После того, как мы посетили Монастырь Святого Креста в Омодосе и хорошо провели время за поздним обедом в уютном ресторане, мы выдвинулись в путь в гостиницу. Однако здесь с нами стали происходить чудеса: каким-то образом навигатор сменил маршрут и увел нас на старые горные серпантины в места, которые мы не проезжали на пути в Омодос, а затем и вовсе телефоны потеряли связь.

За горными холмами вдали струились багровые лучи заходящего солнца, они подсвечивали черные волны гор алым и бледно-розовым, как будто прожигали их насквозь. Темнело еще довольно рано, и тихие равнины в ущельях гор, и безлюдные скалы – все, казалось, дышало предчувствием нисходящей на землю ночи.

Меж тем мы плутали наощупь меж деревушек и городов, не понимая, как нас угораздило заблудиться. Яна была за рулем, а я подсказывал ей, но, по-видимому, все время ошибался. Я включал и выключал телефоны, но толку не было: связи по-прежнему не было. Мимо проплывавшие горные деревушки казались безлюдными, хотя за плотными шторами многих окон горел свет; люди почти не появлялись на улицах после захода солнца, а если и появлялись, то они с опаской и какой-то странной отчужденностью взирали на нас. Мы были для них чужаками, и ни тени приветливости, свойственной киприотам, работавшим в туристических зонах, не было на их лицах.

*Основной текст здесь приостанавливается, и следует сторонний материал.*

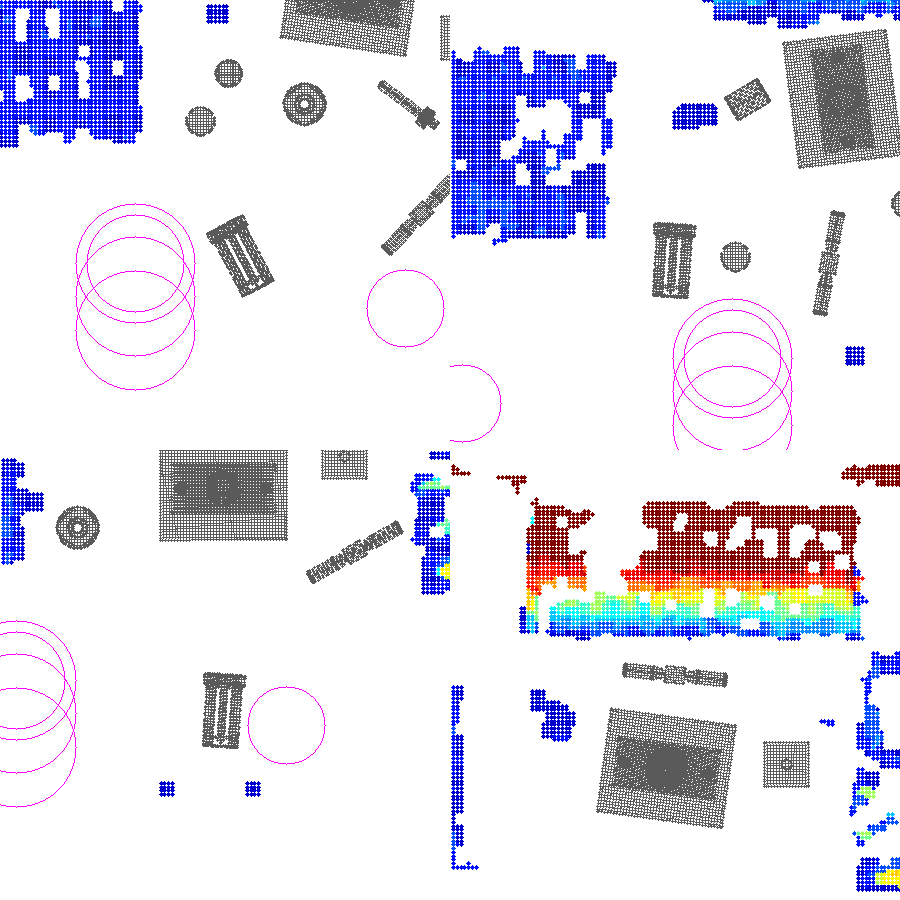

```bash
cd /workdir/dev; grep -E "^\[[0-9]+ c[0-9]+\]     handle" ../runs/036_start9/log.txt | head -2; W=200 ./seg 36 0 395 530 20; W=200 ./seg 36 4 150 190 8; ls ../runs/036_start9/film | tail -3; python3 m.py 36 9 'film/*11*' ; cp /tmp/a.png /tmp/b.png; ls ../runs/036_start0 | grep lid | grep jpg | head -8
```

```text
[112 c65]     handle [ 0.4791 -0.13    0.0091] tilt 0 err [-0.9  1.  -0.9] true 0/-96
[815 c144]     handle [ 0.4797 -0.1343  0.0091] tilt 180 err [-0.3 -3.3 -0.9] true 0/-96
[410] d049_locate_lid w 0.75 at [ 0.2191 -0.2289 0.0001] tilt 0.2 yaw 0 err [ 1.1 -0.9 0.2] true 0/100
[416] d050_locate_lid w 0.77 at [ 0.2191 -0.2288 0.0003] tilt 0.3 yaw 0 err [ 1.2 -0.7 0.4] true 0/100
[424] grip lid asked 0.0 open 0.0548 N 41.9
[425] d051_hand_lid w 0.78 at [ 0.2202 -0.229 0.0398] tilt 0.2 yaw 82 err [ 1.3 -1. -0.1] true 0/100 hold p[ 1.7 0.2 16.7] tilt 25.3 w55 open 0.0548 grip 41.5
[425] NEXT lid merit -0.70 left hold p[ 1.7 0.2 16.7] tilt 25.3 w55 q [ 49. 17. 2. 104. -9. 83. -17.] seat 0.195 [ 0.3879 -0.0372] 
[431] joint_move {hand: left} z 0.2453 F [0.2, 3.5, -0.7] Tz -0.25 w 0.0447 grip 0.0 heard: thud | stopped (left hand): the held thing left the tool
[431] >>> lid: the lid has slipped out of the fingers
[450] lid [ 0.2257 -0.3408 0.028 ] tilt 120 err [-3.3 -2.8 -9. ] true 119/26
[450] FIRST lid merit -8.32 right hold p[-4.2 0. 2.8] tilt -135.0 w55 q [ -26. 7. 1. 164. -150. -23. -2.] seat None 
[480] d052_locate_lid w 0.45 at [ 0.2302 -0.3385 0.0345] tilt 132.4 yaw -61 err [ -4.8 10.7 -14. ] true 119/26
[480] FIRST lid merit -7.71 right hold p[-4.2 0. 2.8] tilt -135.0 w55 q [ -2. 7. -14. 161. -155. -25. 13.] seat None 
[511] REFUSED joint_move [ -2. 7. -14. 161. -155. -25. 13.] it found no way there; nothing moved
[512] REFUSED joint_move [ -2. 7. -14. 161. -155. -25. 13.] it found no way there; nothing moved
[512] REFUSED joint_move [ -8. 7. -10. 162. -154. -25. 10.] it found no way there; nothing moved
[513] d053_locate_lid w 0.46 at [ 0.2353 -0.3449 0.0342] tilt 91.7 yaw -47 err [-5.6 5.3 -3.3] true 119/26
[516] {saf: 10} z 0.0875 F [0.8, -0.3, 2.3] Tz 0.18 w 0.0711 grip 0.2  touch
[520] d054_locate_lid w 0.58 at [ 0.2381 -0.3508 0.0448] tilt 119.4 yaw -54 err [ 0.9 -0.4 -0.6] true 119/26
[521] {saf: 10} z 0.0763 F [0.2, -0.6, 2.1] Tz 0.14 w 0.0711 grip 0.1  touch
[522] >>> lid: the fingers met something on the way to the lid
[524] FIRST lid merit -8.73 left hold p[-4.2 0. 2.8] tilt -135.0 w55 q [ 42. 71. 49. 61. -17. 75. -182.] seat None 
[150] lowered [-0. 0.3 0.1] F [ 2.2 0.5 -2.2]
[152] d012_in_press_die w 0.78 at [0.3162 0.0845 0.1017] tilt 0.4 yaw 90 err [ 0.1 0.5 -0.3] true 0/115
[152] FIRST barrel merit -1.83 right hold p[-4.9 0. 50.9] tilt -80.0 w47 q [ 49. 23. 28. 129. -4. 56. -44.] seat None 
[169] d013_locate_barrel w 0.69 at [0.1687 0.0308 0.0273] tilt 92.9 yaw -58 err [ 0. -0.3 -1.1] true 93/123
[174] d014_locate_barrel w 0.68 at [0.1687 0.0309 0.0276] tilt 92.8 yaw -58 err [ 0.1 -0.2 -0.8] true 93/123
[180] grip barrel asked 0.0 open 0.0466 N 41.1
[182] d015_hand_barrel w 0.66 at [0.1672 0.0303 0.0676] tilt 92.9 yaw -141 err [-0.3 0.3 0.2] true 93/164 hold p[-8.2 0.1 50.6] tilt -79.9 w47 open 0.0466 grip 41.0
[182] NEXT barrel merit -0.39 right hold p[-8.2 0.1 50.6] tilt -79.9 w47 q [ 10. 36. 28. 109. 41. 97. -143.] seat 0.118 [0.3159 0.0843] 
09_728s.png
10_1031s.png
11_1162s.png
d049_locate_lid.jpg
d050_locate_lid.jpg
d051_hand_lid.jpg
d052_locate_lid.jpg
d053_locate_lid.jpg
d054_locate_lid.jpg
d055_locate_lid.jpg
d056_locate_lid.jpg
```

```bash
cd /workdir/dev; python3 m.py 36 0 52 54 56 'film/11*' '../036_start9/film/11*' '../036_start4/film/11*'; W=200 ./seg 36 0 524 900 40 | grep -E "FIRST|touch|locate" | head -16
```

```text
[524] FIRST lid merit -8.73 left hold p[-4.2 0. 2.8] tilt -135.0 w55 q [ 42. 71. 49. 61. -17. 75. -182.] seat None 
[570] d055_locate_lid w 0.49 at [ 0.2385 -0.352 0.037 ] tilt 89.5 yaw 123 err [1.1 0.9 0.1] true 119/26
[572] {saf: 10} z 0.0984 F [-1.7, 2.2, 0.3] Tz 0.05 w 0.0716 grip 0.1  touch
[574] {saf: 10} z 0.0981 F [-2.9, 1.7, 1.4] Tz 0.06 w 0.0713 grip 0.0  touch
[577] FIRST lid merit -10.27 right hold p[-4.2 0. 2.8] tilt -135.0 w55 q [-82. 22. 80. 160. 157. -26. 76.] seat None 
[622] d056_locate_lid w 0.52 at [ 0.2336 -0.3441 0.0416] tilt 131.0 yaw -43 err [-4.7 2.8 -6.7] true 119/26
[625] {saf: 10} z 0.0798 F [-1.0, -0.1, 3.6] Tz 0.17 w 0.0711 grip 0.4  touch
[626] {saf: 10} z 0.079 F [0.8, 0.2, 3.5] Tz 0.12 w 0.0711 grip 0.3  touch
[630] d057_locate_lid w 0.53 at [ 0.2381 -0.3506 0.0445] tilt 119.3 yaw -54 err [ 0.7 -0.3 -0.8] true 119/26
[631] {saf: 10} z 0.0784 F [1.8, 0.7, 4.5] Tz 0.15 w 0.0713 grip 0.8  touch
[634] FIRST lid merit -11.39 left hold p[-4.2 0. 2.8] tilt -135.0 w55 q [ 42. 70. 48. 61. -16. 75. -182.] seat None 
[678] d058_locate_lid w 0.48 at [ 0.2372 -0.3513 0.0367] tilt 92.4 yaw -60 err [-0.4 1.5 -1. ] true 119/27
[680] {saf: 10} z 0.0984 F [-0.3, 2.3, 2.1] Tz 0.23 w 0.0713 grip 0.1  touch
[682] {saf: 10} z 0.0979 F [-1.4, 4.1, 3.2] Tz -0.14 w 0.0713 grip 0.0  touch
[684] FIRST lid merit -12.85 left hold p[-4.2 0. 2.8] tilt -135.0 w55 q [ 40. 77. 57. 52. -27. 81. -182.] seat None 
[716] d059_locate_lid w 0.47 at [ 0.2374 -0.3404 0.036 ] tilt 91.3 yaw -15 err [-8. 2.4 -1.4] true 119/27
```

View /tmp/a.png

– Если мы через час не выедем на трассу и не найдем заправку, у нас кончится бензин, и тогда все! – Голос Яны прозвучал на удивление довольно спокойно.

– Не переживай, выедем.

– А если не выедем?

– Заночуем в машине. А утром будем искать деревушку, где нам помогут.

– Ага, вообще-то ночью здесь довольно холодно.

Меня удивило, но Яна, произносившая эти слова, не теряла самообладания, будто все происходило не с ней самой, а с кем-то вымышленным, и было не наяву. Даже я, казалось, нервничал, но она оставалась образцом спокойствия. Открытие это резануло где-то глубоко под сердцем, странности и противоречия в ее поведении все более терзали меня, казалось, я не знал настоящую, подлинную Яну ни на половину, ни даже на треть.